A building that fosters a sense of community among students can pay off handsomely after they graduate, as Babson College's F.W. Graduate School of Business discovered.
After Olin Hall, with its four-story atrium and "hatchery" for fledgling student businesses was finished in 1996 and the first classes to meet in the hall graduated, gifts from new alumni spiked to $127,000 this year, from $11,000 in 1997. Of course, the jump wasn't all because of the new building. The college had also begun an aggressive fund-raising effort.

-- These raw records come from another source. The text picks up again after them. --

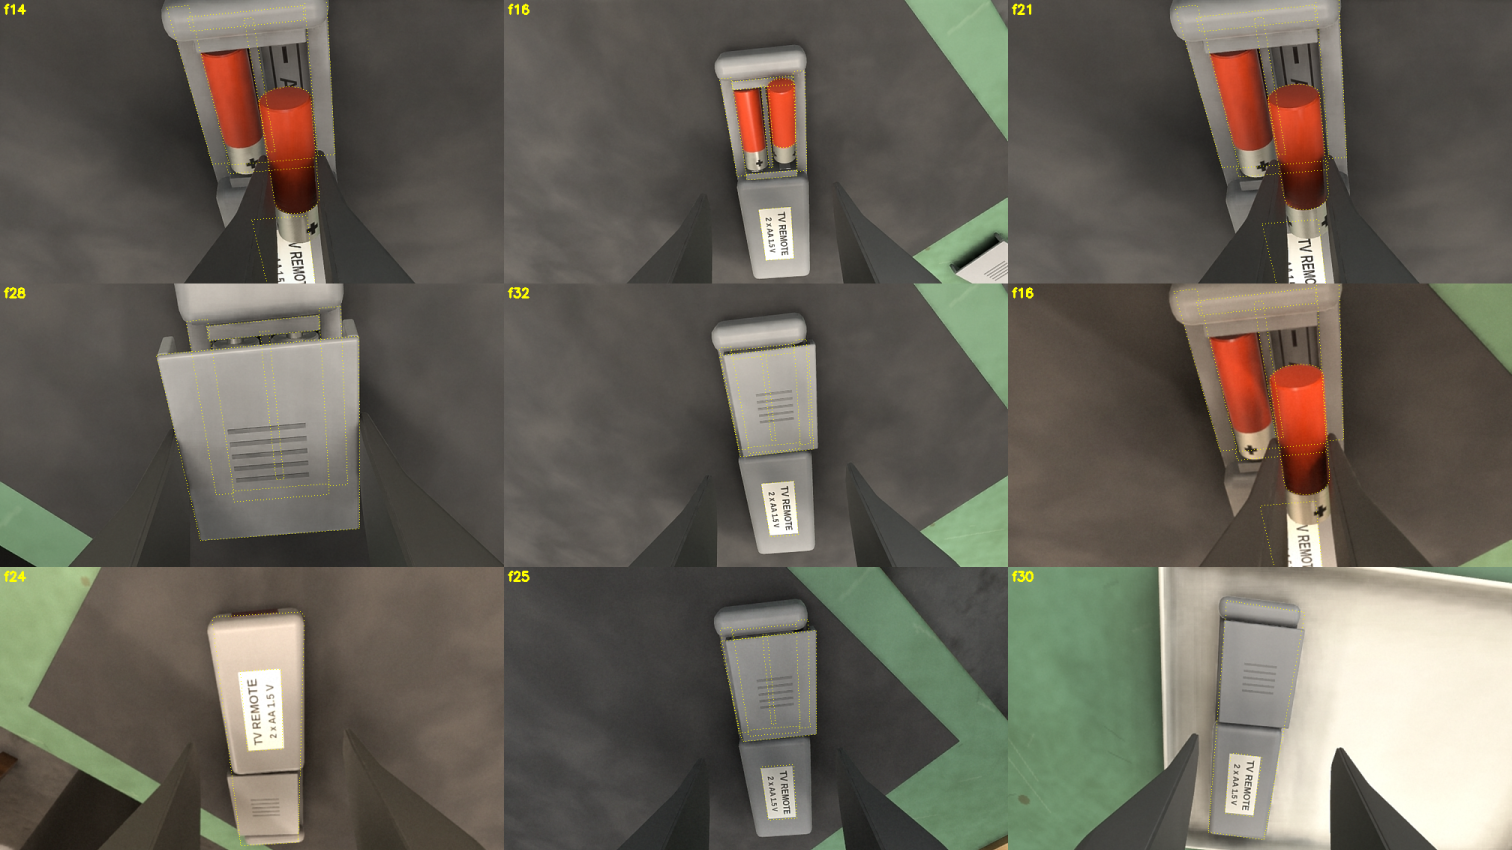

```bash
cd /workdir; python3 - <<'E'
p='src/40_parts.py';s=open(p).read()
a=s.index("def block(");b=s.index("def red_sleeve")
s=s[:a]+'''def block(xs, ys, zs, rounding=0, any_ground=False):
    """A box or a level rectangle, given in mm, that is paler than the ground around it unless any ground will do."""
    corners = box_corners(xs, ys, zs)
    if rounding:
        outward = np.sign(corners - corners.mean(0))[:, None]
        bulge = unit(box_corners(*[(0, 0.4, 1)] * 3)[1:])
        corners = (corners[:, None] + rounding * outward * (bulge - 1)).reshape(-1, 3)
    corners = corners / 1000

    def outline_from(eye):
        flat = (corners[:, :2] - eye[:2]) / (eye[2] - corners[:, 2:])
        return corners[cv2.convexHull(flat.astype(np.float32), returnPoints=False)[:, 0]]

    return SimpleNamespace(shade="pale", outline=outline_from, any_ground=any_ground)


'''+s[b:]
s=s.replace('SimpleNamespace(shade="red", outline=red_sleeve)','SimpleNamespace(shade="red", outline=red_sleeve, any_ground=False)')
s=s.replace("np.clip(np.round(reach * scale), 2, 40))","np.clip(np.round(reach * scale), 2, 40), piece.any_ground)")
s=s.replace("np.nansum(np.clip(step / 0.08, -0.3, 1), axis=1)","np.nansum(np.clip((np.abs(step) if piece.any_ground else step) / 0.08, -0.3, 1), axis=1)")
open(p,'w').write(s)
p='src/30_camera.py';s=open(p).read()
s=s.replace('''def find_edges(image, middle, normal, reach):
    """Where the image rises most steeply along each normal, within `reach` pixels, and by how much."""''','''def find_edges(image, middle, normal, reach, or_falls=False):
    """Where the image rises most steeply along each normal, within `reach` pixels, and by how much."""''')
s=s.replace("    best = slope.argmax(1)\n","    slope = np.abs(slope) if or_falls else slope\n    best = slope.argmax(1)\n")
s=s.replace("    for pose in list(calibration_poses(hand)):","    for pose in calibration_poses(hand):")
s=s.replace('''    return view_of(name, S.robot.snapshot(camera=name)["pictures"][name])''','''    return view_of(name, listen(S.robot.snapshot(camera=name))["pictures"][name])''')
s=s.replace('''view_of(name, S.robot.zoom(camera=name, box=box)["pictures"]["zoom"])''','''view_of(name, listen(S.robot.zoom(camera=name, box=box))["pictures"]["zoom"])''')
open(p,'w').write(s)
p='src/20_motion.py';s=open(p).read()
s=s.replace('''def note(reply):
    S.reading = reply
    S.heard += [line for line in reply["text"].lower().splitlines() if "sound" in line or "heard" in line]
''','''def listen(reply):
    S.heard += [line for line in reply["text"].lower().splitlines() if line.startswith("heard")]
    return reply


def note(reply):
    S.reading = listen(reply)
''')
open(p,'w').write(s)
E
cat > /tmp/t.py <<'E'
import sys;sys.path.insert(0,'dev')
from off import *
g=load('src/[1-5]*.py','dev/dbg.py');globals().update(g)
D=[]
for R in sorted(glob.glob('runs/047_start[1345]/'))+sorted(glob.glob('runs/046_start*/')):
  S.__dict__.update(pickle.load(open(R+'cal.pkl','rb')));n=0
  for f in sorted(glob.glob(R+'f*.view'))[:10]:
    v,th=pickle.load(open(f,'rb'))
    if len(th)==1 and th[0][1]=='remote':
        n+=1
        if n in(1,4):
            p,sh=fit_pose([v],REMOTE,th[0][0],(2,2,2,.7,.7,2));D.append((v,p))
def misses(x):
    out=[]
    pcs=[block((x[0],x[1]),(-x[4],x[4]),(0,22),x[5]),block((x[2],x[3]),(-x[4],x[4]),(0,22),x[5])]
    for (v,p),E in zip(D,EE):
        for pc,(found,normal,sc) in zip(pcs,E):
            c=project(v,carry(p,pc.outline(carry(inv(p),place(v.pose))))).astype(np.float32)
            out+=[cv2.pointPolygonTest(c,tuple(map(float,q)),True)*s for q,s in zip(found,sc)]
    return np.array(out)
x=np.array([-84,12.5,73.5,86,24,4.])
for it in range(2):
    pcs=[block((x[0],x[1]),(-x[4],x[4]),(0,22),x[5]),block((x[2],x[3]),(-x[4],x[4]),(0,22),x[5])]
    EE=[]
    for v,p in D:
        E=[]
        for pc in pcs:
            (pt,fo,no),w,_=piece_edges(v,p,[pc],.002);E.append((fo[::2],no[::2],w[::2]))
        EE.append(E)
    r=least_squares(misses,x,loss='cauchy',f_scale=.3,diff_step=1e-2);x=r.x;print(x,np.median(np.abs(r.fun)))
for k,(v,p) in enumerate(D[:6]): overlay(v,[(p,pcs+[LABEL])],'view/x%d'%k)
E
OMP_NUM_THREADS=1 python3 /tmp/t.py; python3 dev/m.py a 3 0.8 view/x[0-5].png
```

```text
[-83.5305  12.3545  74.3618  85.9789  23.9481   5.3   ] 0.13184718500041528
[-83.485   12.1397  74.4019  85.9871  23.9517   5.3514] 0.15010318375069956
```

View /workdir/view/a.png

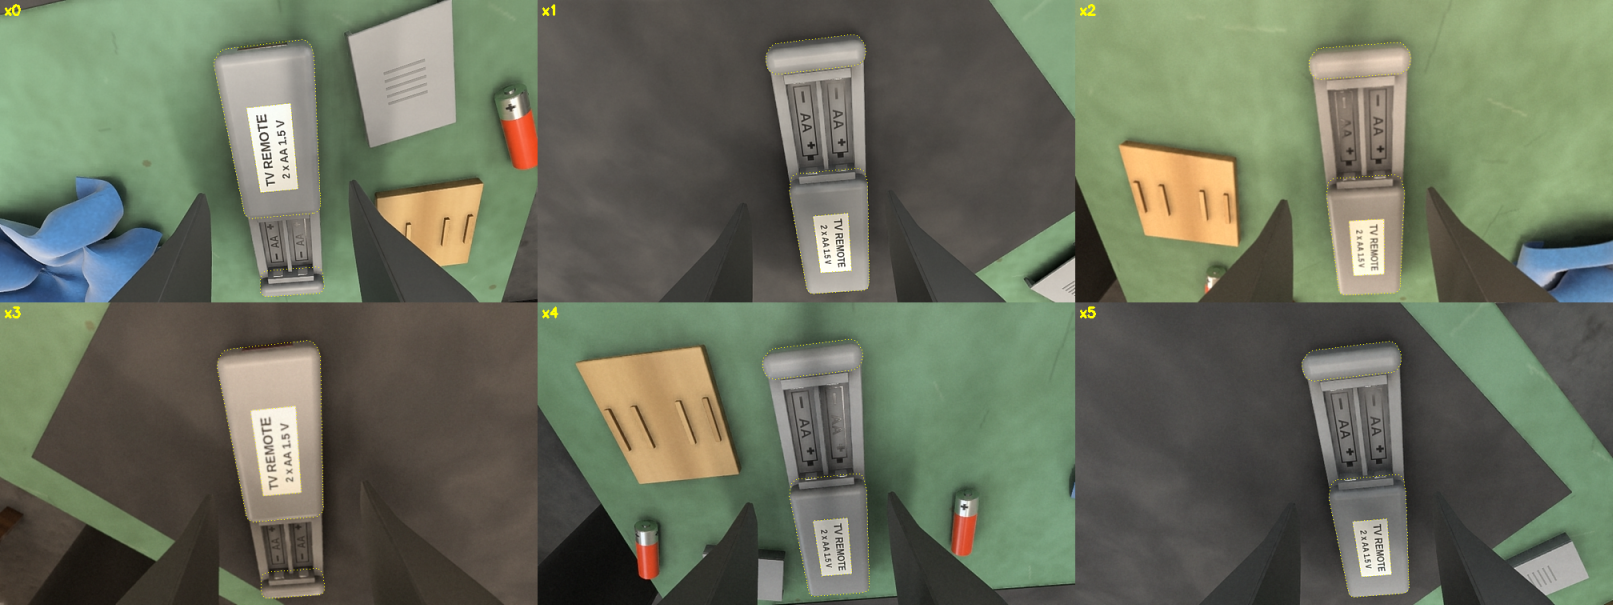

But Babson officials feel it was a factor.
"The building changed the culture of the campus and created a true sense of community," says Will Makris, executive director of M.B.A. Alumni Advancement. "Olin Hall isn't just an academic building, but a place for clubs to meet and students to socialize."
There are other payoffs, as well. Satisfied alumni are also more likely to return during their careers for executive courses, which are big money makers for many business schools, and they're also more likely to recruit students to their companies.
Such arguments have helped sway university officials who may initially balk at the staggering price tags on new buildings, and they've helped persuade donors to keep the contributions flowing.
Whether these new buildings will live up to their billing remains to be seen.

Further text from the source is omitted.